Roger Billcliffe's book 'The Glasgow Boys' (ref 1) tells the story of who these painters were, their friendships, how their work developed, and how they were treated by the establishment.
Many paintings of that time, apart from portraits, were either of imagined mythological scenes, or 'chocolate box' adaptions of landscapes which bore little resemblance to reality; these were mostly painted in the studio, sometimes based on sketches made outdoors.
The French painter Jules Bastien-Lepage is credited with revitalizing the concept of painting standing outdoors (En Plein Air). This gave a more interesting perspective and his paintings were often more natural and true to life than those of his predecessors. Examples of his work include Pas Meche 1882, a boy standing with a rod, who had caught no fish and Pauvre Fauvette.
The group of 'avant-garde' Glasgow School painters that experimented with this and other new techniques became known as 'The Glasgow Boys' and included amongst them were Sir James Guthrie, Edward Arthur Walton, James Paterson, William York MacGregor (who some regard as the father of the Glasgow School), Joseph Crawhall, George Henry, Edward Atkinson Hornel, Sir John Lavery, William Kennedy (1859 - 1918), Alexander Roche, Thomas Millie Dow and Robert Macaulay Stevenson.
In the early days their paintings received unfavourable criticism from the Royal Scottish Academy and the old guard.
However, by the 1890s, after their paintings had been widely exhibited in London and other countries, and were liked by many, several of the 'Glasgow Boys' were belatedly offered membership of the RSA; but by then it was really too late as they had moved from Scotland to London where their work was more saleable. To quote from (ref 1):
Like many other painters the 'Glasgow Boys' also augmented their income by taking commissions to paint portraits of the wealthy and famous.
Examples of the Glasgow Boys' work can be seen at the Kelvingrove Art Gallery and Museum in Glasgow.
(It is of some note that the Glasgow born art collector George McCulloch did not collect the work of the Glasgow Boys, except for one painting 'The Water Nymphs' by Edward Atkinson Hornel dated 1904. The reason for this may have been that his good friend, the Glasgow born painter, David Murray was a traditionalist who had been against the Glasgow Boys joining the Glasgow Art Club in the 1870s and may have advised McCulloch against purchasing their work.

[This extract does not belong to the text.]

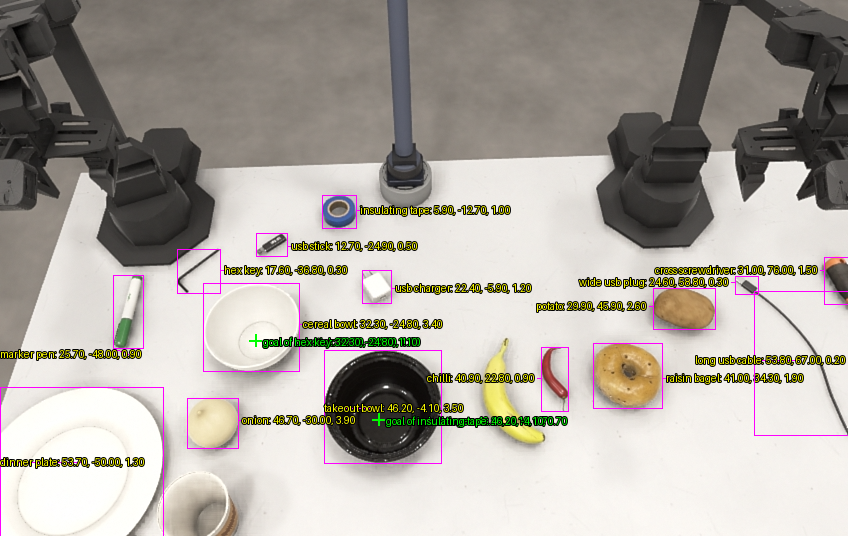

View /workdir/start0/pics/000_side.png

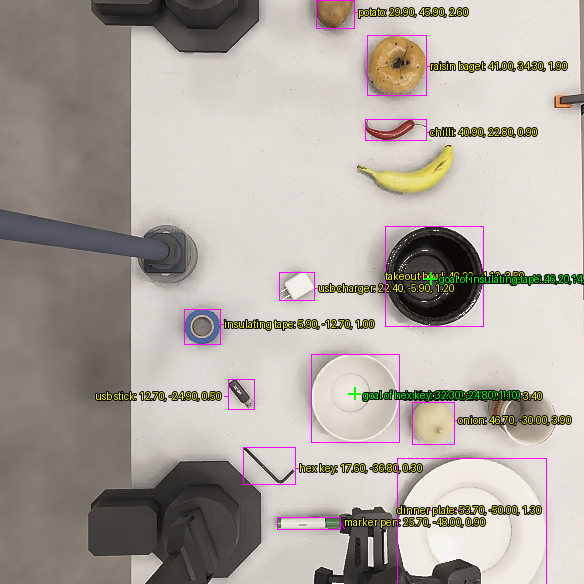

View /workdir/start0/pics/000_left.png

Perhaps there was a little self interest at work, as David Murray sold several of his own paintings to McCulloch.)
A favourite painting of ours is 'To Pastures New' by James Guthrie which depicts a young girl herding a flock of geese.
Roger Billcliffe has written an excellent history of this important group of painters, little known among the general population.
He describes in detail how the group known as 'The Glasgow Boys' started, how the friendships of the artists developed, the influences on their work, and where they painted.
Many paintings are reproduced in good detail, often in colour.
His style is very readable, which makes the book informative both for the general reader, and as a good text for students interested in this period of British Art.
Roger Billcliffe has a good pedigree for writing with authority on this topic having been Keeper of Fine Art at the Glasgow Art Gallery and a director of the Fine Arts Society. He now runs the Billcliffe Gallery in Glasgow.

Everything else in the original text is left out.